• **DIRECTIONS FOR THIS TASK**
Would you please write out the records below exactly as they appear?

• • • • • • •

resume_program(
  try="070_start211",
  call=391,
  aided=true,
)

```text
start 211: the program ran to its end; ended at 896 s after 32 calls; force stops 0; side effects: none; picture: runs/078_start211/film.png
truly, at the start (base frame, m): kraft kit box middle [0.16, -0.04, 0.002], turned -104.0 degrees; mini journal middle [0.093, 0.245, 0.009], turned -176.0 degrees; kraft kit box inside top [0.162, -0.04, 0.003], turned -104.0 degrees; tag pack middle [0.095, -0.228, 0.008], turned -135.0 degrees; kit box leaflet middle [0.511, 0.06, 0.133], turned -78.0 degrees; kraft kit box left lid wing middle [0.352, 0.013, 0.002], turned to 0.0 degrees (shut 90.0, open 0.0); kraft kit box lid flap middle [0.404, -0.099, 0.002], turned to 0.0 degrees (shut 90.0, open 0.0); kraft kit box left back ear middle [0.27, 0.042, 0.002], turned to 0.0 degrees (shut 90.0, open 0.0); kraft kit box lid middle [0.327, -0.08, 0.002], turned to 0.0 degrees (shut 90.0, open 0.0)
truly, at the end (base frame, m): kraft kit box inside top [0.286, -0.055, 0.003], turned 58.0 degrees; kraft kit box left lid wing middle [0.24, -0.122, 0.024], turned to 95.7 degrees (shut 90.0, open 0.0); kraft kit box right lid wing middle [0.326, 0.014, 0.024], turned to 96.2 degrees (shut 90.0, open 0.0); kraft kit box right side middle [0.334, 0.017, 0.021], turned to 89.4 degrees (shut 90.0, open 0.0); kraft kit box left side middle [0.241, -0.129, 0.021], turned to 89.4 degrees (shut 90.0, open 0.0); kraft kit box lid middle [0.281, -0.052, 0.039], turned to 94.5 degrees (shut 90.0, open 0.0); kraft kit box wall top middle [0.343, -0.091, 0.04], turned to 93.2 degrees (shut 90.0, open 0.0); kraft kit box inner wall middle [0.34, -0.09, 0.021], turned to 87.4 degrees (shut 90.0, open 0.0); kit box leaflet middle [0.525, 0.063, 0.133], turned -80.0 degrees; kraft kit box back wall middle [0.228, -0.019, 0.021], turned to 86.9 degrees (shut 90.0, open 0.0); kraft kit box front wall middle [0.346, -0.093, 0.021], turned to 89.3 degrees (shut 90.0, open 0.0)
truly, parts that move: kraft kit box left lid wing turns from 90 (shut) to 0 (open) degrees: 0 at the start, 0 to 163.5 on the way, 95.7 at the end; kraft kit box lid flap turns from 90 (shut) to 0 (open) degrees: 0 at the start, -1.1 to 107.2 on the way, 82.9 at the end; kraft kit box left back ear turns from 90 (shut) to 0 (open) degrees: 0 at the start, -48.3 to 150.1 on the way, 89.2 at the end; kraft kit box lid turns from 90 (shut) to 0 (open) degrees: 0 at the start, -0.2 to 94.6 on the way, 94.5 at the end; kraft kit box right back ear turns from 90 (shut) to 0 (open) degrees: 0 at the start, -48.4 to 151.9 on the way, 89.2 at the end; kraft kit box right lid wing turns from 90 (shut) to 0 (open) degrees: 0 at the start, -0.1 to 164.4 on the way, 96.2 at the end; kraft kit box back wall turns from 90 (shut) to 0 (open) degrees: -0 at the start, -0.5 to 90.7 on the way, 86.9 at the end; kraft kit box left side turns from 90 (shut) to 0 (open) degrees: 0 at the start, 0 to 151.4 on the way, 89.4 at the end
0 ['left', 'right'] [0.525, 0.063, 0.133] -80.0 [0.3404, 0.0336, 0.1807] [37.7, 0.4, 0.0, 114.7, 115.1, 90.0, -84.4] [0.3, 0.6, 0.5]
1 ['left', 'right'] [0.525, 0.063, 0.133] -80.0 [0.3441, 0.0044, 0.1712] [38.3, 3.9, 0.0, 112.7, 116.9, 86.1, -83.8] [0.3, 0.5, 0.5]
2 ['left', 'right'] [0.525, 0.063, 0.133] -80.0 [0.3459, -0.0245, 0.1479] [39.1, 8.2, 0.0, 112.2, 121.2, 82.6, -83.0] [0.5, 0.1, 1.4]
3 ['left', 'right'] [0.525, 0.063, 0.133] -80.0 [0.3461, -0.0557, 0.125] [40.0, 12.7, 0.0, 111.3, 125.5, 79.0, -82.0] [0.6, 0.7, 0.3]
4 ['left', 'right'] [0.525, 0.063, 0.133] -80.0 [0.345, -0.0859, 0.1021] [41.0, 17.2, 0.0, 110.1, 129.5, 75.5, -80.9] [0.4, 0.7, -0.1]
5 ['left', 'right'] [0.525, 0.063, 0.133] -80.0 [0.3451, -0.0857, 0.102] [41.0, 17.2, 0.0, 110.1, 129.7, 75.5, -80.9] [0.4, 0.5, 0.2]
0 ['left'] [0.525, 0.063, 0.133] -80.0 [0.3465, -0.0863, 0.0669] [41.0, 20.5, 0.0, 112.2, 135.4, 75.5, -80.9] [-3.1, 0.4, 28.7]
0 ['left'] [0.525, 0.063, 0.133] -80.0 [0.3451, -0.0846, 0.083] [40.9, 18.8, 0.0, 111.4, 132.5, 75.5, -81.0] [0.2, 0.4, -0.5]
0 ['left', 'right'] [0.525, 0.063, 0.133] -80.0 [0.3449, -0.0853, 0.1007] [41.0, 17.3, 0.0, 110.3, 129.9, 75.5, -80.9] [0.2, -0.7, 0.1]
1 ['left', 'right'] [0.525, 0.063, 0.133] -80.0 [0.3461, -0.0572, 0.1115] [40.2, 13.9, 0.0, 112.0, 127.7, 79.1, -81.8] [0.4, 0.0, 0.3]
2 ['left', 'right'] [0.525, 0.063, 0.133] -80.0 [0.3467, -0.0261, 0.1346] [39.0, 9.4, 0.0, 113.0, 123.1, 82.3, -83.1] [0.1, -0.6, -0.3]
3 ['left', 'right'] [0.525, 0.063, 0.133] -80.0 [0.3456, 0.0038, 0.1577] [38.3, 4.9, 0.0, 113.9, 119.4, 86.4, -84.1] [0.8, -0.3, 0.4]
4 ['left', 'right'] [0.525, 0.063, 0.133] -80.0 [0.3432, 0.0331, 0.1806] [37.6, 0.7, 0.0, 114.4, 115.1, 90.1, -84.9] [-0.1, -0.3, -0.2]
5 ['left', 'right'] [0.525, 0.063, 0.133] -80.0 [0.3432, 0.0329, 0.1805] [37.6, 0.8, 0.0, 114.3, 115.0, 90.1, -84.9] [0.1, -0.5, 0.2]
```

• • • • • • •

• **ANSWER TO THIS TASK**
resume_program(
  try="070_start211",
  call=391,
  aided=true,
)

```text
start 211: the program ran to its end; ended at 896 s after 32 calls; force stops 0; side effects: none; picture: runs/078_start211/film.png
truly, at the start (base frame, m): kraft kit box middle [0.16, -0.04, 0.002], turned -104.0 degrees; mini journal middle [0.093, 0.245, 0.009], turned -176.0 degrees; kraft kit box inside top [0.162, -0.04, 0.003], turned -104.0 degrees; tag pack middle [0.095, -0.228, 0.008], turned -135.0 degrees; kit box leaflet middle [0.511, 0.06, 0.133], turned -78.0 degrees; kraft kit box left lid wing middle [0.352, 0.013, 0.002], turned to 0.0 degrees (shut 90.0, open 0.0); kraft kit box lid flap middle [0.404, -0.099, 0.002], turned to 0.0 degrees (shut 90.0, open 0.0); kraft kit box left back ear middle [0.27, 0.042, 0.002], turned to 0.0 degrees (shut 90.0, open 0.0); kraft kit box lid middle [0.327, -0.08, 0.002], turned to 0.0 degrees (shut 90.0, open 0.0)
truly, at the end (base frame, m): kraft kit box inside top [0.286, -0.055, 0.003], turned 58.0 degrees; kraft kit box left lid wing middle [0.24, -0.122, 0.024], turned to 95.7 degrees (shut 90.0, open 0.0); kraft kit box right lid wing middle [0.326, 0.014, 0.024], turned to 96.2 degrees (shut 90.0, open 0.0); kraft kit box right side middle [0.334, 0.017, 0.021], turned to 89.4 degrees (shut 90.0, open 0.0); kraft kit box left side middle [0.241, -0.129, 0.021], turned to 89.4 degrees (shut 90.0, open 0.0); kraft kit box lid middle [0.281, -0.052, 0.039], turned to 94.5 degrees (shut 90.0, open 0.0); kraft kit box wall top middle [0.343, -0.091, 0.04], turned to 93.2 degrees (shut 90.0, open 0.0); kraft kit box inner wall middle [0.34, -0.09, 0.021], turned to 87.4 degrees (shut 90.0, open 0.0); kit box leaflet middle [0.525, 0.063, 0.133], turned -80.0 degrees; kraft kit box back wall middle [0.228, -0.019, 0.021], turned to 86.9 degrees (shut 90.0, open 0.0); kraft kit box front wall middle [0.346, -0.093, 0.021], turned to 89.3 degrees (shut 90.0, open 0.0)
truly, parts that move: kraft kit box left lid wing turns from 90 (shut) to 0 (open) degrees: 0 at the start, 0 to 163.5 on the way, 95.7 at the end; kraft kit box lid flap turns from 90 (shut) to 0 (open) degrees: 0 at the start, -1.1 to 107.2 on the way, 82.9 at the end; kraft kit box left back ear turns from 90 (shut) to 0 (open) degrees: 0 at the start, -48.3 to 150.1 on the way, 89.2 at the end; kraft kit box lid turns from 90 (shut) to 0 (open) degrees: 0 at the start, -0.2 to 94.6 on the way, 94.5 at the end; kraft kit box right back ear turns from 90 (shut) to 0 (open) degrees: 0 at the start, -48.4 to 151.9 on the way, 89.2 at the end; kraft kit box right lid wing turns from 90 (shut) to 0 (open) degrees: 0 at the start, -0.1 to 164.4 on the way, 96.2 at the end; kraft kit box back wall turns from 90 (shut) to 0 (open) degrees: -0 at the start, -0.5 to 90.7 on the way, 86.9 at the end; kraft kit box left side turns from 90 (shut) to 0 (open) degrees: 0 at the start, 0 to 151.4 on the way, 89.4 at the end
0 ['left', 'right'] [0.525, 0.063, 0.133] -80.0 [0.3404, 0.0336, 0.1807] [37.7, 0.4, 0.0, 114.7, 115.1, 90.0, -84.4] [0.3, 0.6, 0.5]
1 ['left', 'right'] [0.525, 0.063, 0.133] -80.0 [0.3441, 0.0044, 0.1712] [38.3, 3.9, 0.0, 112.7, 116.9, 86.1, -83.8] [0.3, 0.5, 0.5]
2 ['left', 'right'] [0.525, 0.063, 0.133] -80.0 [0.3459, -0.0245, 0.1479] [39.1, 8.2, 0.0, 112.2, 121.2, 82.6, -83.0] [0.5, 0.1, 1.4]
3 ['left', 'right'] [0.525, 0.063, 0.133] -80.0 [0.3461, -0.0557, 0.125] [40.0, 12.7, 0.0, 111.3, 125.5, 79.0, -82.0] [0.6, 0.7, 0.3]
4 ['left', 'right'] [0.525, 0.063, 0.133] -80.0 [0.345, -0.0859, 0.1021] [41.0, 17.2, 0.0, 110.1, 129.5, 75.5, -80.9] [0.4, 0.7, -0.1]
5 ['left', 'right'] [0.525, 0.063, 0.133] -80.0 [0.3451, -0.0857, 0.102] [41.0, 17.2, 0.0, 110.1, 129.7, 75.5, -80.9] [0.4, 0.5, 0.2]
0 ['left'] [0.525, 0.063, 0.133] -80.0 [0.3465, -0.0863, 0.0669] [41.0, 20.5, 0.0, 112.2, 135.4, 75.5, -80.9] [-3.1, 0.4, 28.7]
0 ['left'] [0.525, 0.063, 0.133] -80.0 [0.3451, -0.0846, 0.083] [40.9, 18.8, 0.0, 111.4, 132.5, 75.5, -81.0] [0.2, 0.4, -0.5]
0 ['left', 'right'] [0.525, 0.063, 0.133] -80.0 [0.3449, -0.0853, 0.1007] [41.0, 17.3, 0.0, 110.3, 129.9, 75.5, -80.9] [0.2, -0.7, 0.1]
1 ['left', 'right'] [0.525, 0.063, 0.133] -80.0 [0.3461, -0.0572, 0.1115] [40.2, 13.9, 0.0, 112.0, 127.7, 79.1, -81.8] [0.4, 0.0, 0.3]
2 ['left', 'right'] [0.525, 0.063, 0.133] -80.0 [0.3467, -0.0261, 0.1346] [39.0, 9.4, 0.0, 113.0, 123.1, 82.3, -83.1] [0.1, -0.6, -0.3]
3 ['left', 'right'] [0.525, 0.063, 0.133] -80.0 [0.3456, 0.0038, 0.1577] [38.3, 4.9, 0.0, 113.9, 119.4, 86.4, -84.1] [0.8, -0.3, 0.4]
4 ['left', 'right'] [0.525, 0.063, 0.133] -80.0 [0.3432, 0.0331, 0.1806] [37.6, 0.7, 0.0, 114.4, 115.1, 90.1, -84.9] [-0.1, -0.3, -0.2]
5 ['left', 'right'] [0.525, 0.063, 0.133] -80.0 [0.3432, 0.0329, 0.1805] [37.6, 0.8, 0.0, 114.3, 115.0, 90.1, -84.9] [0.1, -0.5, 0.2]
```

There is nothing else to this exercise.